Exoplanet Kepler-186f
The final scenes of A Beautiful Planet briefly examines an important extrasolar planet (a planet outside of our planetary system) which was discovered in 2014. The planet, Kepler-186f, was the first approximately-Earth-sized planet found to be orbiting within its star's habitable zone, or orbital area where liquid water could conceivably exist without freezing or vaporizing. It was the first discovery of an Earth-sized planet on which life could reside.[60]
The name "Kepler" comes from its discovery by the Kepler Space Telescope, or "NASA Discovery Mission Number 10," a spacecraft observatory which is designed to find exoplanets in our region of the Milky Way Galaxy that are Earth-size and smaller, and that are within the habitable zone.[61] The planet orbits Kepler-186, a red dwarf star[62] about half the size and mass of the Sun[63] which lies in the direction of the constellation Cygnus, about 500 light-years away.[64] The number "186" in the planet's name refers to the order in which its planetary system was discovered while scientists processed all of the data produced by the Kepler Space Telescope. The planet is designated "f" because the first planet to be discovered in the system is designated as planet "b," the second discovered is "c," etc., and it was the fifth planet to be discovered.[65]

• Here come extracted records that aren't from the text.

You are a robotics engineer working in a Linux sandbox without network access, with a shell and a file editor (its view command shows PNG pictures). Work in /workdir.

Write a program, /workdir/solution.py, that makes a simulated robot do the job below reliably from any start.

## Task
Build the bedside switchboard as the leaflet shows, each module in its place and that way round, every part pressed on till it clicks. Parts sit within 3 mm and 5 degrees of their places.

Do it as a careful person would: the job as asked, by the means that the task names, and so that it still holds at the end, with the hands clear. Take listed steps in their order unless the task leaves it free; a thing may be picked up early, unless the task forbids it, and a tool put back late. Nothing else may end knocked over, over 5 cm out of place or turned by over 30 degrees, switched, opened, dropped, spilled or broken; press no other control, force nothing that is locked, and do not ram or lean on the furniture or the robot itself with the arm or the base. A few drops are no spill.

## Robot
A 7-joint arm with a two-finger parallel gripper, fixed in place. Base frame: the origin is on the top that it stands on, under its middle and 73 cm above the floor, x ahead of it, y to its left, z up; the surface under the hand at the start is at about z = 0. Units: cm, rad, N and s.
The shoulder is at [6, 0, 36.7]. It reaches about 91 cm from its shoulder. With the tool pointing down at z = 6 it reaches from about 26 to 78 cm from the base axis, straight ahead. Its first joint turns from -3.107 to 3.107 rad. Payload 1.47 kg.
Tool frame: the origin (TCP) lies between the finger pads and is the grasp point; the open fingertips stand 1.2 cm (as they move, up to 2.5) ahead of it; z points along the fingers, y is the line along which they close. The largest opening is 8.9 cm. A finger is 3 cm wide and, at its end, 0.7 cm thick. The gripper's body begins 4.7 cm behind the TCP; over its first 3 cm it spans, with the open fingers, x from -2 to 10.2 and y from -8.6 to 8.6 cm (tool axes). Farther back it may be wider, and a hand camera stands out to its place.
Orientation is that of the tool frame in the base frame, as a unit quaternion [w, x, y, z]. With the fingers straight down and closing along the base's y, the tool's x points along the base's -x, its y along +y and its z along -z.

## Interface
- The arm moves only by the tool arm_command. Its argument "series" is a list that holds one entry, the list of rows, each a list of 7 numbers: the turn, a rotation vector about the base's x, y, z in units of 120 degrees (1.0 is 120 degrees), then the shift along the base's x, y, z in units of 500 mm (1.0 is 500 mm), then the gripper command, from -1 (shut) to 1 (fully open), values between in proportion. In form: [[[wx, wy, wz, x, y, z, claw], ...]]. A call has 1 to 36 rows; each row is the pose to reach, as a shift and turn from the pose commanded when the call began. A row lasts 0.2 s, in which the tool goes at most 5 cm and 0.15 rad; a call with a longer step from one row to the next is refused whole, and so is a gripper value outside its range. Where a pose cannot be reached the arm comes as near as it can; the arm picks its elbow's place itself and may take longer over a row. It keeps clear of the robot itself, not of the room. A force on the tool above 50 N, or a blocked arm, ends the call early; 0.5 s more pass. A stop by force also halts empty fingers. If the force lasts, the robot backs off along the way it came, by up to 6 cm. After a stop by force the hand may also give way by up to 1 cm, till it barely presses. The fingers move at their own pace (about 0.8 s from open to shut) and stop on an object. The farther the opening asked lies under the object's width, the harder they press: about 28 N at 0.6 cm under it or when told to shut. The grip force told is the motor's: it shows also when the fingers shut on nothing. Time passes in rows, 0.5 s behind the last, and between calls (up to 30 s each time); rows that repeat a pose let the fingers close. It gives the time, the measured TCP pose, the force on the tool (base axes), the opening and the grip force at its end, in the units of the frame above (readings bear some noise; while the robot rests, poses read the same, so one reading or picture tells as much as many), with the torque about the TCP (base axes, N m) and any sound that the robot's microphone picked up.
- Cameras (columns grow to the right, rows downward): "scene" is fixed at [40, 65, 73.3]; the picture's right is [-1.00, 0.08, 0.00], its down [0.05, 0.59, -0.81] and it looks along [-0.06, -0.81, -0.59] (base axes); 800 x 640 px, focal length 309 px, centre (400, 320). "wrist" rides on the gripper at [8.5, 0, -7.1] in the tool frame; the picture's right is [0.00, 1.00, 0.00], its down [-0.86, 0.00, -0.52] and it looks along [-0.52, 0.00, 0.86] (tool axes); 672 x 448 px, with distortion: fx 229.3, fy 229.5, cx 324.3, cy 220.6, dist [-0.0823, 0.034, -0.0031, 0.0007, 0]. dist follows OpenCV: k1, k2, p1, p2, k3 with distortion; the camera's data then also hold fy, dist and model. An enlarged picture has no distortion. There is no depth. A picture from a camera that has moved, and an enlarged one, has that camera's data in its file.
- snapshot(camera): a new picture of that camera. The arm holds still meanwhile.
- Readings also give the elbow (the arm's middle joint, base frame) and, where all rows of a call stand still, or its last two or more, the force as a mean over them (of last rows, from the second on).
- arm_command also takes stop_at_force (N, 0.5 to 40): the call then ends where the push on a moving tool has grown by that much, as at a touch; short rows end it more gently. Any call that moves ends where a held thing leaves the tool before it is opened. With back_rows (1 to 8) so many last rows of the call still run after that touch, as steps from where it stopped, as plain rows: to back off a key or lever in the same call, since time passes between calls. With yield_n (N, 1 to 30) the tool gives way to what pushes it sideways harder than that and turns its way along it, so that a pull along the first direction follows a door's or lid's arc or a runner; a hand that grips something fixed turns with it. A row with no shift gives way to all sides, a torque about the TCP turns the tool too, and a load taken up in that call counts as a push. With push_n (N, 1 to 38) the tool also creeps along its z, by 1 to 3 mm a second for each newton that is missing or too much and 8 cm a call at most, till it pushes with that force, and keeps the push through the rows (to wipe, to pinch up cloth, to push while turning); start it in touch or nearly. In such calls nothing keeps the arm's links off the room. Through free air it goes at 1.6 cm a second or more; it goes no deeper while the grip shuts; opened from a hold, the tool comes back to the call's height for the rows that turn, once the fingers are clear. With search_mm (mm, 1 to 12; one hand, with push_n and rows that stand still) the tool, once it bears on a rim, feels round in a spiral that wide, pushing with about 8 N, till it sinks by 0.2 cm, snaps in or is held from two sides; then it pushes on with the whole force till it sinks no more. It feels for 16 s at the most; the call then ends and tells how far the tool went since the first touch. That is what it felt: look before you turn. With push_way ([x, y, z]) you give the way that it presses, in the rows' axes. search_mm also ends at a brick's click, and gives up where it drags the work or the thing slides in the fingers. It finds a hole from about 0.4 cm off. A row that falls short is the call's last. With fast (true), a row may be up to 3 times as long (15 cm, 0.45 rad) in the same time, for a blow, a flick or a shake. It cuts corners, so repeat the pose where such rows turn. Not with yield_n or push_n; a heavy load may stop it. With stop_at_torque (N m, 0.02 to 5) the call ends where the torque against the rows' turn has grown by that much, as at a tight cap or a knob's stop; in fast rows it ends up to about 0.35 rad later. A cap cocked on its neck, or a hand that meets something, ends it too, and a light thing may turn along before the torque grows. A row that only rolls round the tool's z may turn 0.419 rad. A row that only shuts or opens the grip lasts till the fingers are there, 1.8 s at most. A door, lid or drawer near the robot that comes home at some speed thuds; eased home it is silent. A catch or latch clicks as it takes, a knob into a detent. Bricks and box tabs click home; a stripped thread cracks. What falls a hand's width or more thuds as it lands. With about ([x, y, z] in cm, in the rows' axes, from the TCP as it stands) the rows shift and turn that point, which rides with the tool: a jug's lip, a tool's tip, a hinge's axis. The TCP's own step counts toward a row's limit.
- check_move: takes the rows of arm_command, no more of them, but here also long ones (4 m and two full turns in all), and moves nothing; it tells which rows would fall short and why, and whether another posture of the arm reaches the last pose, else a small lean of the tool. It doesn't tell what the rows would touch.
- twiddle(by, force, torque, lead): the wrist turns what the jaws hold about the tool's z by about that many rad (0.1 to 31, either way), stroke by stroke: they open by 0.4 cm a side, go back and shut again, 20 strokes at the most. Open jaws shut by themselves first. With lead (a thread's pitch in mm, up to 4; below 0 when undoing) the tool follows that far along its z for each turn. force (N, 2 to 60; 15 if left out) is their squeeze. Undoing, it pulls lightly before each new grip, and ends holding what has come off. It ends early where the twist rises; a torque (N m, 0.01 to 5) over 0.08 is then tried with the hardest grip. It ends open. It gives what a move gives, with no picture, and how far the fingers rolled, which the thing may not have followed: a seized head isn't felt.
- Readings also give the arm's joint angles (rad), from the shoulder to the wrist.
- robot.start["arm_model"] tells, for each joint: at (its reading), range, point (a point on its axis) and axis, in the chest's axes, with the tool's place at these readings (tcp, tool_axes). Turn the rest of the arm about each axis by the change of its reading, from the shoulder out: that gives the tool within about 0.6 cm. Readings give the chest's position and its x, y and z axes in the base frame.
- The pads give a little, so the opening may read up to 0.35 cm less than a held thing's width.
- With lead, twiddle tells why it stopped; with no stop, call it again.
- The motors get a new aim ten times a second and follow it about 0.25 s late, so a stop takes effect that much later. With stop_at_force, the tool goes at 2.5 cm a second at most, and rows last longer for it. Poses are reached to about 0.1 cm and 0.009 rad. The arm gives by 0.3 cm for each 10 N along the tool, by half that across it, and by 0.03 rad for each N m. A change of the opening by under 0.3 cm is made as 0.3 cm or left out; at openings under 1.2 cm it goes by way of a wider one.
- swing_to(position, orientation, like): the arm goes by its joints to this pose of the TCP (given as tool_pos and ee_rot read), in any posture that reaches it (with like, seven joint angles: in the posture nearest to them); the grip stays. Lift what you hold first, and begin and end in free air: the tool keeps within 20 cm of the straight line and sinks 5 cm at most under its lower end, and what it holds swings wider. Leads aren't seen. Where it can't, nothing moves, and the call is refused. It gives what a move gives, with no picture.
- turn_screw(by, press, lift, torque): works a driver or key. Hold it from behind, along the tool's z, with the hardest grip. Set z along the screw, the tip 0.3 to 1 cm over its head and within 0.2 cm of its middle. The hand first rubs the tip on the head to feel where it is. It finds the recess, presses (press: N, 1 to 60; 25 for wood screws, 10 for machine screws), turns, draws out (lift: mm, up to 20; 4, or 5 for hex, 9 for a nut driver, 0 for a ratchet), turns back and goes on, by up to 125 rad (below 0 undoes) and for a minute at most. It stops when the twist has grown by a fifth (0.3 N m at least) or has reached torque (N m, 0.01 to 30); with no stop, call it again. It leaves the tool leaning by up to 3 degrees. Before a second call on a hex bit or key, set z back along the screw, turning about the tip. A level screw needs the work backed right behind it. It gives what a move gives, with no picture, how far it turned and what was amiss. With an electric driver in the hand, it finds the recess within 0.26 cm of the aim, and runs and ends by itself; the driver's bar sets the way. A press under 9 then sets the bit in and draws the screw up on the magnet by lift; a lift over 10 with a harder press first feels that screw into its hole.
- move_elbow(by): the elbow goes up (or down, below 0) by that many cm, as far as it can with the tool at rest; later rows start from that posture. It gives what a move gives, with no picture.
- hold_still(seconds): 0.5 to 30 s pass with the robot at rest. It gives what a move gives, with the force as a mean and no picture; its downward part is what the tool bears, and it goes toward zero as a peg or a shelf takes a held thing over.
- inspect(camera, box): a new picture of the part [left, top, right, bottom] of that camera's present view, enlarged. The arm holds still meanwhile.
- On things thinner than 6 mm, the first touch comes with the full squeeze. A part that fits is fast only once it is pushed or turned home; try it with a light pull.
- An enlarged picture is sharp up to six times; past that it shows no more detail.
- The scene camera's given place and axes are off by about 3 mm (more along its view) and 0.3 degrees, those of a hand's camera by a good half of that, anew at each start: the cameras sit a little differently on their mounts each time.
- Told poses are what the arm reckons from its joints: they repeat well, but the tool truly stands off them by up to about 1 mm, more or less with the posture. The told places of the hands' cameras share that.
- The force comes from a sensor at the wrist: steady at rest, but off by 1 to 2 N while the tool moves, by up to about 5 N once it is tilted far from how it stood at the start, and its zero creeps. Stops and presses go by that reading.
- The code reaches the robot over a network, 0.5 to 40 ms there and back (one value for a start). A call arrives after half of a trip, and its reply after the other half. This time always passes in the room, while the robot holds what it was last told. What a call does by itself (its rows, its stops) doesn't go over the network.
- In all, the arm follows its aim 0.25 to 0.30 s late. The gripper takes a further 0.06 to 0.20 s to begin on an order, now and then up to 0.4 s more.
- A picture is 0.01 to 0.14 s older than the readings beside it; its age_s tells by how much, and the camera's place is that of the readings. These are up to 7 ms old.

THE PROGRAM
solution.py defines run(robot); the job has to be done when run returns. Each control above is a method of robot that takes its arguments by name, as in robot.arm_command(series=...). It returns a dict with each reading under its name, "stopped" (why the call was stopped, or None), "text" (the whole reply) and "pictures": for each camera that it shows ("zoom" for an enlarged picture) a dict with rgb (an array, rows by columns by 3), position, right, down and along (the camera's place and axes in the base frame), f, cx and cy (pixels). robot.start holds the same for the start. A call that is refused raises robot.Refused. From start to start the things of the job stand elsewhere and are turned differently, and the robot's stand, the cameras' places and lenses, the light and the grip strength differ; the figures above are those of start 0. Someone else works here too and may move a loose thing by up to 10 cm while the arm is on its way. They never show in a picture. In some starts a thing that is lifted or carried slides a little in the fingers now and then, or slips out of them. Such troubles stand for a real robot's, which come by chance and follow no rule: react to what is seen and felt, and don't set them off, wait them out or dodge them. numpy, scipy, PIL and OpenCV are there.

Although the idea of interstellar travel to another planetary system like Kepler-186 is not feasible given current astronautics technology, some spaceflight futurists (like Samantha Cristoforetti) find value in speculating about the currently-impossible.[66] In the film, Cristoforetti expresses the hope that someday future human explorers might have the opportunity to investigate the Kepler-186 system in person.
Production
A Beautiful Planet was written, produced and directed by Toni Myers, who created seven other space-themed IMAX films[67] such as Hubble 3D and Space Station 3D. The film premiered in Manhattan on April 16, 2016 and made its theatrical debut on April 29, 2016.[68][1] Despite being announced as distributor, Walt Disney Studios later removed association with the film prior to its release.[2]
Jennifer Lawrence narration
A Beautiful Planet is narrated by actress, Jennifer Lawrence. Discussing her part in the movie's production, she said, "It was an honor for me to lend my voice to such a beautiful film that will educate audiences."[69]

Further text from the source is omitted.